Die mit der verfrühten Fixierung des Rubelkurses im Juni 1995 begonnene Gratwanderung der russischen Wirtschaftspolitik endete am 17. August 1998 mit einem Absturz. Die Währungskrise Rußlands wurde zur Wirtschaftskrise und diese zur politischen Krise. Die Bemühungen um eine Konsolidierung der anhaltend prekären innenpolitischen Lage sind um Jahre zurückgeworfen, denn erste Ansätze zur Bildung eines Mittelstands wurden zerstört. ein Drittel der Bevölkerung lebt heute unter einem Existenzminimum von 22 US-Dollar pro Monat. Seither ist die russische Politik primär um Erleichterungen für den zu leistenden Schuldendienst bemüht, der die finanziellen Kapazitäten des Landes bei weitem übersteigt. Westliche Gläubiger schwanken zwischen kurzfristiger Verzweiflung und langfristiger Hoffnung und suchen nach Kriterien für eine Bewertung der Aussichten auf eine Stabilisierung.
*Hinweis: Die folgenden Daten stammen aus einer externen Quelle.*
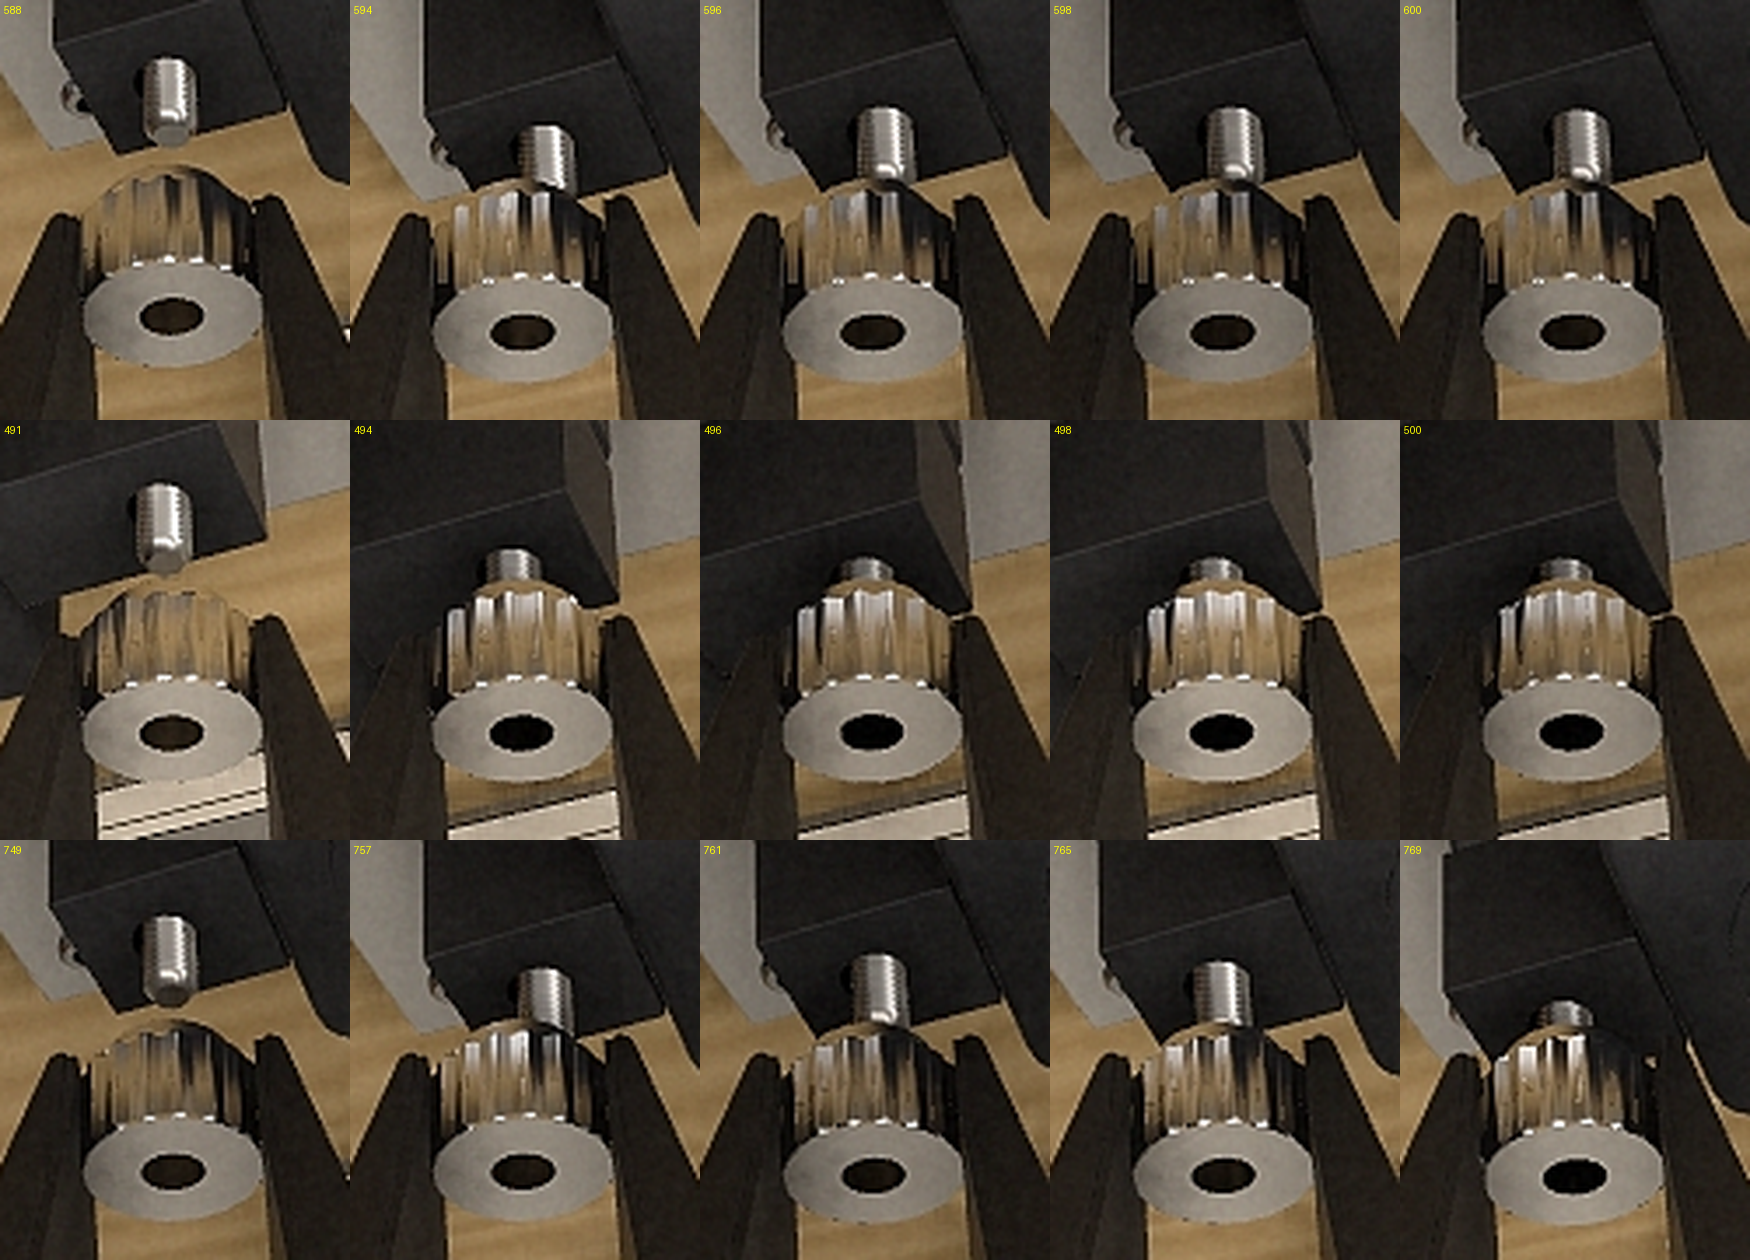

Die wegen der Wahlen zur Staatsduma und für das Präsidentenamt anhaltende Unsicherheit läßt keine eindeutigen Prognosen der ordnungspolitischen Orientierung und des wirtschaftpolitischen Kurses Rußlands zu. Es müssen deshalb zunächst die für die wirtschaftliche Entwicklung kritische Faktoren ermittelt werden, um das Spektrum langfristig relevanter Szenarien und den Spielraum der russischen Politik auszuloten.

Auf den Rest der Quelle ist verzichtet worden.